Friday, July 1, 2011

How to Blow Off a Finger This Fourth of July

The Fourth of July is a magical holiday when you can travel back in time and experience the giddy, unbridled joy that can only come from the kind of aggressive, testosterone fueled violence that we Americans have celebrated since the insurgence of our Founding Fathers lead to us winning our independence from our Imperial Overlords, the British. And what better way to celebrate such a holiday than to eat plenty of grilled meat, drink copious amounts of your favorite alcoholic beverages and actively pursue the instantaneous and gruesome loss of one or more digits!


It starts at home

Possibly the most important thing you do in the days leading up to the Fourth of July is to Acquire More Fireworks! I know what you're thinking: But I already have fireworks. Of course you do, but you certainly don't have enough, nor are they of the right kind! A basic rule of thumb when determining the amount of fireworks required to properly celebrate the Fourth of July is approximately one duffel bag of fireworks for every five people celebrating, not including mortars and other professional grade displays. Do not include sparklers in this calculation.
Note: Certain states, such as Connecticut, do not allow the sale of real fireworks, instead only allowing fake fireworks such as sparklers, fountains and smoke bombs to be sold. This is a direct attack on your freedoms; contact your legislator. Until this is resolved, drive to a nearby state that allows the sale of real fireworks such as bottle rockets with report, M-80s, roman candles and jumping jacks.

Finger bang

So you've procured the proper amount and type of fireworks - Great! You are one step closer to losing a finger! On the big day, you'll want to load up on caffeine, sugar, red bull, B vitamins, coolatas - choose your own adventure. You'll need lots of energy, for there is much to do! Once you're buzzing on your energy of choice, you'll want to clear the chatter in your head with several bracing shots of your favorite hard liquor, some beer and perhaps some mixed drinks such as margaritas or mojitos. If you choose to combine the booze and energy drinks into one cup, such as a red bull vodka - good move! Kill two birds with one stone!

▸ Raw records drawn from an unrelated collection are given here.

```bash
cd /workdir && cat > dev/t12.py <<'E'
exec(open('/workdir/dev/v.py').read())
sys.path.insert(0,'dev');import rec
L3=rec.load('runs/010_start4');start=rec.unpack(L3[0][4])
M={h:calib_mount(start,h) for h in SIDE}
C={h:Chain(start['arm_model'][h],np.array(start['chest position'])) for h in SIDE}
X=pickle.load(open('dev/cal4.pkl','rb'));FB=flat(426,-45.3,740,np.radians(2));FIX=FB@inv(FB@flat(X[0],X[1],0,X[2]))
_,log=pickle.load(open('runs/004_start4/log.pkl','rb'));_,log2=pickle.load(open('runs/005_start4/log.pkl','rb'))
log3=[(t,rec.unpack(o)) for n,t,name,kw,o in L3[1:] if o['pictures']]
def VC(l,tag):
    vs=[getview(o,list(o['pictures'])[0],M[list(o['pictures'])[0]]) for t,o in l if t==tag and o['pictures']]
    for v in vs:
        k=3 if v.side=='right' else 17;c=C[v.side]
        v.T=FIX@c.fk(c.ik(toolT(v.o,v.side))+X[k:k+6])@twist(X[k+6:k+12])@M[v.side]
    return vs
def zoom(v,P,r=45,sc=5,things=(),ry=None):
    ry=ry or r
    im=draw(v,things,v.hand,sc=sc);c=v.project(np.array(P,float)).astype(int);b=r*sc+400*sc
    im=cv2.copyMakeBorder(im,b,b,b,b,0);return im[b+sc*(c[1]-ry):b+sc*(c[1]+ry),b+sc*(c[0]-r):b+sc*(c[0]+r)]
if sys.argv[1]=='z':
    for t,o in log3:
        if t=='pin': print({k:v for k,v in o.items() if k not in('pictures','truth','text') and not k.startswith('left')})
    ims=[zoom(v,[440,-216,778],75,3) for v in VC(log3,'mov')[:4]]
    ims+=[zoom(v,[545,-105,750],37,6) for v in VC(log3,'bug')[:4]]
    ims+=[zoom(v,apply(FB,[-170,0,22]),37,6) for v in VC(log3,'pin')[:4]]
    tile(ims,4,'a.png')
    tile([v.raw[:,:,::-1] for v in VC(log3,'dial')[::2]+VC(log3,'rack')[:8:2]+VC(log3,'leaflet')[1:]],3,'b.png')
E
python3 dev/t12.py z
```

Once you've worked yourself into a lather, it's time for the magic to happen. Don't be afraid to throw fireworks at small children and dogs - they love the attention! A lot of people frown on lighting off fireworks indoors, but this thinking is flawed - the Fourth of July is as American as Apple Pie, and like Apple Pie, it should be enjoyed indoors, preferable in the kitchen!

Many people don't know the proper way to launch a bottle rocket because the name is, in fact, a misnomer. These little joy-rockets are meant to be launched from the hand, not from a spent beer bottle! I have gotten great results from lighting these beauts and throwing them straight up in the air - spectators find the unexpected nature of their flight patterns to be delightfully random and exhilarating!

Later in the evening, when all the fireworks are gone, there's one last game to play with your buddies as you sit around the camp fire and reflect on all the freedom you've enjoyed that night. This game is called Uh Oh, and it involves placing a full, capped bottle of beer into the fire and saying: "Uh Oh." As the beer heats and expands, testing the holding power of the cap, time elapses and everyone forgets that some crazed fool threw a bottle of beer into the fire. Then, when you least expect it - BOOM! The pressure created by the expanding liquid and gas inside the bottle overwhelms the crown of the cap, firing it like a hot bullet directly into the faces of all your closest friends and family!